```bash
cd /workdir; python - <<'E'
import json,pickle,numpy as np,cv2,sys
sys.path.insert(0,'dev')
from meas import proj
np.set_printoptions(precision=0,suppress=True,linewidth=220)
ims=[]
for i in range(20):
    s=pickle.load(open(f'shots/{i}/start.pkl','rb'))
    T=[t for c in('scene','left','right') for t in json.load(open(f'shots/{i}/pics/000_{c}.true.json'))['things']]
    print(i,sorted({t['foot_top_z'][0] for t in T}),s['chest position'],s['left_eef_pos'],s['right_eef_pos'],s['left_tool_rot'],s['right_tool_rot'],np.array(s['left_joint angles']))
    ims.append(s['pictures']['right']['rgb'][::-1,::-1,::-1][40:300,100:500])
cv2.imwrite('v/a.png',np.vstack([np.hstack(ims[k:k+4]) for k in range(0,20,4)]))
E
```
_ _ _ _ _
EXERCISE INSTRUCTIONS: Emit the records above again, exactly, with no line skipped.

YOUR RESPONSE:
```bash
cd /workdir; python - <<'E'
import json,pickle,numpy as np,cv2,sys
sys.path.insert(0,'dev')
from meas import proj
np.set_printoptions(precision=0,suppress=True,linewidth=220)
ims=[]
for i in range(20):
    s=pickle.load(open(f'shots/{i}/start.pkl','rb'))
    T=[t for c in('scene','left','right') for t in json.load(open(f'shots/{i}/pics/000_{c}.true.json'))['things']]
    print(i,sorted({t['foot_top_z'][0] for t in T}),s['chest position'],s['left_eef_pos'],s['right_eef_pos'],s['left_tool_rot'],s['right_tool_rot'],np.array(s['left_joint angles']))
    ims.append(s['pictures']['right']['rgb'][::-1,::-1,::-1][40:300,100:500])
cv2.imwrite('v/a.png',np.vstack([np.hstack(ims[k:k+4]) for k in range(0,20,4)]))
E
```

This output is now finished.